INFIRMIERE





Le métier d’infirmière en France à la Belle Époque (fin XIXe – début XXe siècle)
À la Belle Époque, le métier d’infirmière connaît une transformation majeure, passant d’un rôle religieux et bénévole à une profession laïque et structurée.
Avant 1878 : les soins sont principalement assurés par des religieuses dans les hôpitaux, souvent sans formation médicale formelle.
1878 : le Dr Bourneville fonde la première école laïque d’infirmières à Paris, amorçant la professionnalisation du métier.
1902 : un décret impose aux préfets la création d’écoles d’infirmiers et infirmières laïques.
1907 : naissance du diplôme d’État d’infirmier pour le secteur psychiatrique.
Laïcisation : les religieuses cèdent progressivement leur place à des infirmières laïques, souvent issues des classes populaires.
Formation : les cours théoriques se développent, notamment grâce à la Croix-Rouge, qui introduit des standards de formation.

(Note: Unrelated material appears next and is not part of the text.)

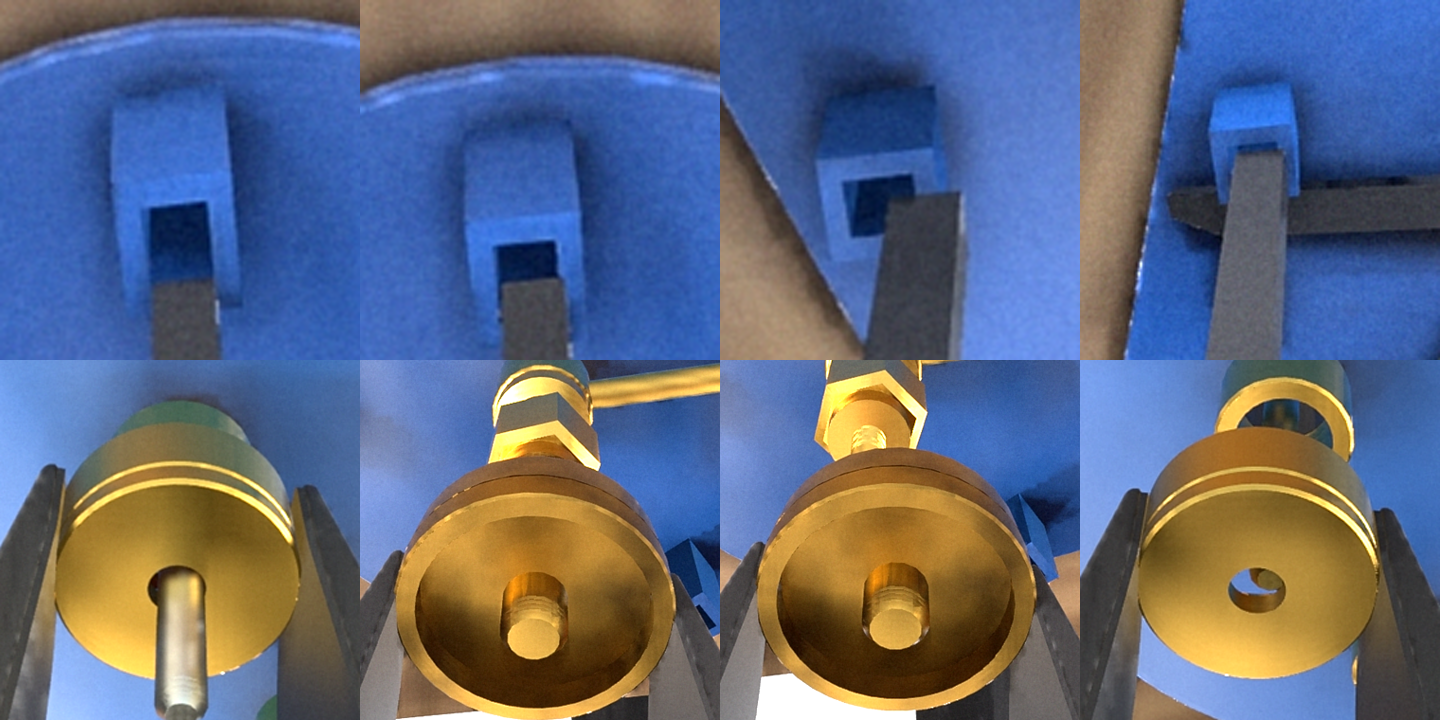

Rapport aux médecins : les infirmières commencent à s’affirmer face à l’autorité médicale, marquant une évolution des rapports hiérarchiques.
Perception sociale
Féminisation : le métier devient majoritairement féminin, en lien avec les mouvements sociaux sur la place des femmes dans le travail.
Image publique : les infirmières sont vues comme des figures de dévouement, souvent associées à la charité et à l’humanisme.

L’infirmière du train clandestin héroïne malgré elle Dans le Paris de 1910, alors que la ville se gorge de lumière et d’art nouveau, une jeune infirmière du nom de Marguerite est affectée à une clinique privée discrète du 16e arrondissement. Ce qu’elle ignore, c’est que la clinique sert de point de passage pour des "voyages médicaux" non officiels. Des notables, hommes politiques et actrices y embarquent dans un train privé nocturne vers la Suisse… pour des interventions interdites en France, notamment des cures de morphine et des avortements cachés.
Marguerite, d’abord naïve, finit par comprendre le trafic grâce à une série de lettres oubliées dans les poches d’un patient. Elle décide de dénoncer l’affaire mais avec style. Elle rédige un article sous pseudonyme pour un journal féministe naissant, et déclenche un tollé : les autorités enquêtent, des arrestations sont faites, mais sa propre identité reste secrète… jusqu’à ce qu’un député reconnaisse son écriture et tente de la faire taire.
Final de diva :
Marguerite est licenciée, mais devient la première infirmière à témoigner devant une commission parlementaire sur les abus cliniques.
Elle inspirera un roman semi-fictif paru en 1913, “La Voix Blanche”, interdit à sa sortie puis réédité en 1926.
Aujourd’hui, son histoire circule encore dans les cercles féministes comme exemple de courage médical et civique.